Friday, 22 April 2022

De Beers Cullinan Blue = $57.5m

Sotheby’s Hong Kong auctioned the largest and most valuable blue diamond ever - the 15.1 carat, internally flawless, fancy vivid step-cut De Beers Cullinan Blue. The 39.35 carat rough stone was discovered by Petra Diamonds in South Africa’s Cullinan mine in April 2021. The diamond has a value “in excess of $45 million.” There have been only five blue diamonds over 10 carats ever to appear at auction, and, until now, none of them has topped 15 carats.
The most expensive blue diamond sold at auction previously was the 14.63 carat Oppenheimer Blue, sold at Christie’s Geneva in 2016 for £44 million.
Petra Diamonds (LON:PDL) 39.34 carat Type IIb gem recovered at its Cullinan mine in April was sold to De Beers and manufacturer Diacore for $40.2 million. Petra’s Blue Moon of Josephine diamond, cut from a 29.6-carat rough blue diamond, sold for $48.5 million in 2015. The price of $4 million per carat remains the world record. The Blue Moon of Josephine lost about 59% of its mass during cutting. If the same holds for the 39.34-carat blue diamond, the result would be a 16-plus-carat gem. At $4m per carat, the polished stone would be worth $64m.

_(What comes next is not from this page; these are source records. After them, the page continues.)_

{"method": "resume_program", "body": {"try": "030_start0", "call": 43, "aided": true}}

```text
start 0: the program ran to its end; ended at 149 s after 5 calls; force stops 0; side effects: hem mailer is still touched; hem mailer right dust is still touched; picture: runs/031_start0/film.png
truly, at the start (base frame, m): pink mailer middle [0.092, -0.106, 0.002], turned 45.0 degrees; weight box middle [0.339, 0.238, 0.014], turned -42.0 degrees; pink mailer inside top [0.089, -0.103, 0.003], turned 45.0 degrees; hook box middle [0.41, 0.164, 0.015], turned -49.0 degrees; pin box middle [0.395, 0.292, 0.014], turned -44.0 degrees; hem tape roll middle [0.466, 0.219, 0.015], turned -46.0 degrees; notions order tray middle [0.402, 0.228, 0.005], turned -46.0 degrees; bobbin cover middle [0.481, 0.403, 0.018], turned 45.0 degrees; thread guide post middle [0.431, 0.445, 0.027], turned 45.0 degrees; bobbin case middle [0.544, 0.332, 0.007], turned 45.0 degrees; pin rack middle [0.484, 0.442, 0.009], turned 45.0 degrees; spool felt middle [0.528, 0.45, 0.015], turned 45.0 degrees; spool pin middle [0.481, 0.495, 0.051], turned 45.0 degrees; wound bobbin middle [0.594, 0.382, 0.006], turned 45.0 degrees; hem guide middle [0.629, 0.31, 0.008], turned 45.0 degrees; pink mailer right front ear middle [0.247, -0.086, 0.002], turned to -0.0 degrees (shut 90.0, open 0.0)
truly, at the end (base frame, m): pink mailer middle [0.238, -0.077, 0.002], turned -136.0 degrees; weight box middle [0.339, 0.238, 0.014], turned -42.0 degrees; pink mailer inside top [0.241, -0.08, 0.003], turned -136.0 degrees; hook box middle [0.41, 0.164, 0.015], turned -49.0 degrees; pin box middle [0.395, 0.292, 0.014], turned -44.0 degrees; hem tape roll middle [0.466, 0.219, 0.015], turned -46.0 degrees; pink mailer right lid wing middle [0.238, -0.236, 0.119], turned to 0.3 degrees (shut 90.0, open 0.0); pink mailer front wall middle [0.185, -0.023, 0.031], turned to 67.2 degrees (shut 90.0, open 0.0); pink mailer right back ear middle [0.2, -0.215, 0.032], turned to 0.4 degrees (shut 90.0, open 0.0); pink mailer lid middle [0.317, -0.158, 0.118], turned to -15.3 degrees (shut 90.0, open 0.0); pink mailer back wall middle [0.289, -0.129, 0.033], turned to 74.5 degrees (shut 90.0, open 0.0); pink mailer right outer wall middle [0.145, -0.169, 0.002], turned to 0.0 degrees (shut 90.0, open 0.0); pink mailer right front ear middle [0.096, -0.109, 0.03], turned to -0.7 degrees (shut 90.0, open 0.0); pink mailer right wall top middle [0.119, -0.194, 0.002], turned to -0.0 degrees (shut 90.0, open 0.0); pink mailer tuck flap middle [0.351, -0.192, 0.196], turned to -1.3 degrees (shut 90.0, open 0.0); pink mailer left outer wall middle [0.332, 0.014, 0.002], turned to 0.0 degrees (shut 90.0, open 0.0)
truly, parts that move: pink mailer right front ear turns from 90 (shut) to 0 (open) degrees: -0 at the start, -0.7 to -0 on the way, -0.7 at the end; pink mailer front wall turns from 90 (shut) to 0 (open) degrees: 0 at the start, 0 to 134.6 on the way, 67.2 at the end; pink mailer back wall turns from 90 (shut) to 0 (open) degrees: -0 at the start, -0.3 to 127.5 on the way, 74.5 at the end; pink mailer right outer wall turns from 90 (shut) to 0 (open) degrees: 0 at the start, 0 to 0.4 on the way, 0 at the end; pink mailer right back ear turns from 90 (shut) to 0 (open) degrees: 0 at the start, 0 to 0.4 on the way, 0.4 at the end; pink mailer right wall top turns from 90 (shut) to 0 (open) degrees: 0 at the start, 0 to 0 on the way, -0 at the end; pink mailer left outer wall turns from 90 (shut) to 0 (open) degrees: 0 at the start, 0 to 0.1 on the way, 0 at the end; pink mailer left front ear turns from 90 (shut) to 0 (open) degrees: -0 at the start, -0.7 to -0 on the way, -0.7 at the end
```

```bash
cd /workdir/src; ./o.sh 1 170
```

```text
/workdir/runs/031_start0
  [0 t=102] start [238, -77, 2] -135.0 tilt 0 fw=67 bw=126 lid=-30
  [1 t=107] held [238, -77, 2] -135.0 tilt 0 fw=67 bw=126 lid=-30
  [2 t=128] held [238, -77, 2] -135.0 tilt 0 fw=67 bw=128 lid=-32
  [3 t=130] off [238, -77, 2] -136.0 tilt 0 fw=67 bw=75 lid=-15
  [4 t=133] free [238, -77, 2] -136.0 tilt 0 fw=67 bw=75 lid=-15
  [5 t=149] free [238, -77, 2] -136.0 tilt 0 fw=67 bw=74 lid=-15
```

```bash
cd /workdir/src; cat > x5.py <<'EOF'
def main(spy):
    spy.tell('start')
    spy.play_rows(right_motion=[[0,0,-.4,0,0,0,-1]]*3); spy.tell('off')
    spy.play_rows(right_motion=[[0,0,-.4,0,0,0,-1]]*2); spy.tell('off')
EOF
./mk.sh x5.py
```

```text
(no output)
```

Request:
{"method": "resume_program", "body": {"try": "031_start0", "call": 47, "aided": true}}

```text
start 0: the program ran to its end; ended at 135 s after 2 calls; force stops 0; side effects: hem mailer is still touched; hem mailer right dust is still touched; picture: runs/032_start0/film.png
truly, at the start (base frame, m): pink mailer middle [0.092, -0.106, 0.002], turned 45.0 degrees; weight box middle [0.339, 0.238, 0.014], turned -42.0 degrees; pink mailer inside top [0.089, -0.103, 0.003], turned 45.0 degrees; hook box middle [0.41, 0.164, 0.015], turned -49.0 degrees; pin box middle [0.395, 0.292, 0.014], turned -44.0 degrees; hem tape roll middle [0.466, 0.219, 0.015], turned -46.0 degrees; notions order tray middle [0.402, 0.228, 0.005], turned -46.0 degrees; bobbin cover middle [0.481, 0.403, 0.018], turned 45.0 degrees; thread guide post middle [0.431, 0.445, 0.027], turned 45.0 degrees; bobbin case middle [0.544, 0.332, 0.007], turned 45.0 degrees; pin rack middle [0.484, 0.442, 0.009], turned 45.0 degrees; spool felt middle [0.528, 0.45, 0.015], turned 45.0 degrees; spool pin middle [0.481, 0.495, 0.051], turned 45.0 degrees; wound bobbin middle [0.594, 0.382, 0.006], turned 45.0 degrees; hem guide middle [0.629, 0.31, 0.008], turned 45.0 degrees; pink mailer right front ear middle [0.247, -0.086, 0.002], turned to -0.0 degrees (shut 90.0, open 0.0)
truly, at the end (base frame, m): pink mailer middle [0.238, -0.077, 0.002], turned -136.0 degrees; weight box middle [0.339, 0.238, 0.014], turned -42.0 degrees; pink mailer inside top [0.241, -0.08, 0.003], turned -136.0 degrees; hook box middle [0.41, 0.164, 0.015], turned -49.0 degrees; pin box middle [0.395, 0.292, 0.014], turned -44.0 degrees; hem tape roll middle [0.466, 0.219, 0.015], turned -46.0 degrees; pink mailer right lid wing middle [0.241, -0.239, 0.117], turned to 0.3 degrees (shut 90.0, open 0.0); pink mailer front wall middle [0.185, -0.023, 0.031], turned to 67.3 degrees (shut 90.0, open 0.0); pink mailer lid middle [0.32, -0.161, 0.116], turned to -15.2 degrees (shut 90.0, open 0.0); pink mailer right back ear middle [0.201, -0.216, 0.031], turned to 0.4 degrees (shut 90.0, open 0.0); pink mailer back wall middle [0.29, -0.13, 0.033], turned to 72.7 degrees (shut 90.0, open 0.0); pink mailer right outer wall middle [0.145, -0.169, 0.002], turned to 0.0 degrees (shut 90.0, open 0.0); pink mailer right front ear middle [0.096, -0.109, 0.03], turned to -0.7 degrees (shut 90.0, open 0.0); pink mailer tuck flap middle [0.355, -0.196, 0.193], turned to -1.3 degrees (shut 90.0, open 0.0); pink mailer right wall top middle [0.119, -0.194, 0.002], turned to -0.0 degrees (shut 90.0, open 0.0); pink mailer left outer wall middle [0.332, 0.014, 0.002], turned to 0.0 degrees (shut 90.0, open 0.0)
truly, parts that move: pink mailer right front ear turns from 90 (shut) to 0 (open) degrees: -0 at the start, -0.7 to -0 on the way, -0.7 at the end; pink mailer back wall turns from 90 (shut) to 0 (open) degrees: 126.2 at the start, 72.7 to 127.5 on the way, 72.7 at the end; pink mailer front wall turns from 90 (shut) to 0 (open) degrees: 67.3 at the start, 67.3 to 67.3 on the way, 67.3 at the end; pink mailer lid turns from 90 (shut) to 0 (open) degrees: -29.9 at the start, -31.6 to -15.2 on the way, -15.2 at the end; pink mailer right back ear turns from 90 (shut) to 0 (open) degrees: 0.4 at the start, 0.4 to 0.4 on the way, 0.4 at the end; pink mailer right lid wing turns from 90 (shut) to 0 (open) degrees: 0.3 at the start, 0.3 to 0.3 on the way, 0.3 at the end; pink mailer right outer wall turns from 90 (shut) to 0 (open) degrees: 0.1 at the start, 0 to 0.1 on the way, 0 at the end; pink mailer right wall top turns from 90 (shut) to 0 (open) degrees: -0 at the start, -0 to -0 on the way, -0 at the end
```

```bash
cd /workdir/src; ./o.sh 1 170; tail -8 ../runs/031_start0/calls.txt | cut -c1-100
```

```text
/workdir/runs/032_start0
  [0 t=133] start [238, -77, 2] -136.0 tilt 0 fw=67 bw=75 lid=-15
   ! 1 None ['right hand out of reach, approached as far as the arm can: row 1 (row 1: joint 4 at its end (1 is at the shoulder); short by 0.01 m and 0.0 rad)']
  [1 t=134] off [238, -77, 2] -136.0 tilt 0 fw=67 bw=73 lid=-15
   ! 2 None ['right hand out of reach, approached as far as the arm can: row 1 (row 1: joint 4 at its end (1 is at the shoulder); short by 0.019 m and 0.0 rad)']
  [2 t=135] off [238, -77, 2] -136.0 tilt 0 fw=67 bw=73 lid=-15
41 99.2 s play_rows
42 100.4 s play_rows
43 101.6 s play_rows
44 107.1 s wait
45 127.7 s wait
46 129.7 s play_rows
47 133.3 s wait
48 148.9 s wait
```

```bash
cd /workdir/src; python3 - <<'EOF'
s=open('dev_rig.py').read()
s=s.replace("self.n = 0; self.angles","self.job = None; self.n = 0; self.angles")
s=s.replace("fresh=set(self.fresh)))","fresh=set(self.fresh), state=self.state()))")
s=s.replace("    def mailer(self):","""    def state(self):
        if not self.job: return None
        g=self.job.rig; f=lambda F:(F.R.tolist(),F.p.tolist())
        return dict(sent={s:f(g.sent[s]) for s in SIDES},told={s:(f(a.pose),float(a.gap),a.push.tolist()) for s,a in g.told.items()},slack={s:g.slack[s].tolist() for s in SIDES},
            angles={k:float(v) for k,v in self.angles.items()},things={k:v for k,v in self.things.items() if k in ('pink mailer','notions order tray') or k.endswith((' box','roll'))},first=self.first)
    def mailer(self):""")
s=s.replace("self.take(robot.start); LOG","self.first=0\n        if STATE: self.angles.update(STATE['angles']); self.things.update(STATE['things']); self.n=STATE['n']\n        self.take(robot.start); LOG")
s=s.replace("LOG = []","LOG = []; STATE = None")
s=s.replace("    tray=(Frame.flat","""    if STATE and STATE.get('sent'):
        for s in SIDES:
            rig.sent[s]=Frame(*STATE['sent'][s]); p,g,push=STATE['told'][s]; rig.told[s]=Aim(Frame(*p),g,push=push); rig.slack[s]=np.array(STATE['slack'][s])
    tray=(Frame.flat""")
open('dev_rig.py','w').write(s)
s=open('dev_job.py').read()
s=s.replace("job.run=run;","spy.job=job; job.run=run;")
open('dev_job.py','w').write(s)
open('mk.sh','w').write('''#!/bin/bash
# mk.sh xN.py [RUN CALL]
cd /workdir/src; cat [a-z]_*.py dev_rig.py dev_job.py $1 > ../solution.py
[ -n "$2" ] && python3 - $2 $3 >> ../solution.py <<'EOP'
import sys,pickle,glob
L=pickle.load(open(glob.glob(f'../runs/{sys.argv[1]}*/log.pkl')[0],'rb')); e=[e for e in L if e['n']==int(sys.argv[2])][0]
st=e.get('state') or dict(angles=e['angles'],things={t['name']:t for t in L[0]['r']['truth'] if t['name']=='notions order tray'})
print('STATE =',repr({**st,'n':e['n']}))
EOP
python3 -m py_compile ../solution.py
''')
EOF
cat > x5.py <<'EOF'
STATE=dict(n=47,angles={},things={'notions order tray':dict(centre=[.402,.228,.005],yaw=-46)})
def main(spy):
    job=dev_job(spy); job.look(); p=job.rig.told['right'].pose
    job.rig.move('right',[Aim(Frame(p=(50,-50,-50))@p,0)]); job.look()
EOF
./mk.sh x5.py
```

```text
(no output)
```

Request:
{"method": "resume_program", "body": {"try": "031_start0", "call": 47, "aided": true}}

Diamonds get their natural blue color from small amounts of boron trapped in the crystal carbon structure during its formation.

Sunday, 17 April 2022

Fuchsia Rose brings $6.7m

The Fuchsia Rose features a 8.82-carat purple-pink diamond at the center, flanked by two white diamonds of 6.1 carats. It was the leader at Christies, selling for $6.7 million, above it's high estimate. Once owned by a member of the Rockefeller family, a deep royal blue Burmese sapphire fetched $478k, far exceeding its high estimate of $150k.

Saturday, 16 April 2022

Chaumet Fine Jewels

Marie-Étienne Nitot (1750-1809) settled in Paris in 1780 after having served his apprenticeship at Auber, then jeweller to Queen Marie-Antoinette. His aristocratic clientele remained loyal to him until the French Revolution in 1789.
He later became the official jeweller of Napoleon in 1802. Nitot created the jewellery that would offer the French Empire it's splendour and power. He designed and set Napoleon’s coronation crown, the hilt of his sword as well as many other pieces.

François Regnault Nitot took over his father’s jewellery House on his death in 1809 and continued until the fall of the Empire in 1815. Napoleon’s exile caused Nitot to sell the business.

French Tiara given to Josephine by Napoleon.
Chaumet was bought in October 1999 by LVMH. After an unsuccessful attempt to penetrate the American market in the end of the 1990s, the company opened stores in Asia to fuel growth. Chaumet is now part of the watch and jewellery brands that includes TAG Heuer, Zenith, Fred, Hublot, Montres Christian Dior, and De Beers Diamond Jewellers.

Friday, 15 April 2022

Empress Joséphine Bonaparte's tiaras - $765k

Tiaras owned by Joséphine Bonaparte, the first wife of French Emperor Napoleon, went on sale after 150 years in private hands. Combined, they were expected to fetch up to £500,000 ($680k) at Sotheby's
Napoleon's lovelorn letters to Joséphine are renowned for their passion. She has been depicted as a clever seductress who ultimately relinquished her marriage when she and the emperor were unable to produce an heir.

Thursday, 14 April 2022

Red Cross Diamond up for grabs

The Red Cross Diamond is part of Christies Magnificent Jewels sale next month in Geneva.
The 205.07 carat fancy yellow Red Cross Diamond was cut from a rough stone of 375 carats found in De Beers South African mine in 1901. The cushion-shaped diamond is one of the largest in the world and is famous for its pavilion, which is faceted in the shape of a Maltese cross. Estimate is $7.5m to $10.7m.

Sunday, 10 April 2022

Royal Spinel - Balas Ruby

Spinel is the magnesium aluminium member of the spinel group. It has the formula MgAl2O4. Balas ruby is an old name for a red variety.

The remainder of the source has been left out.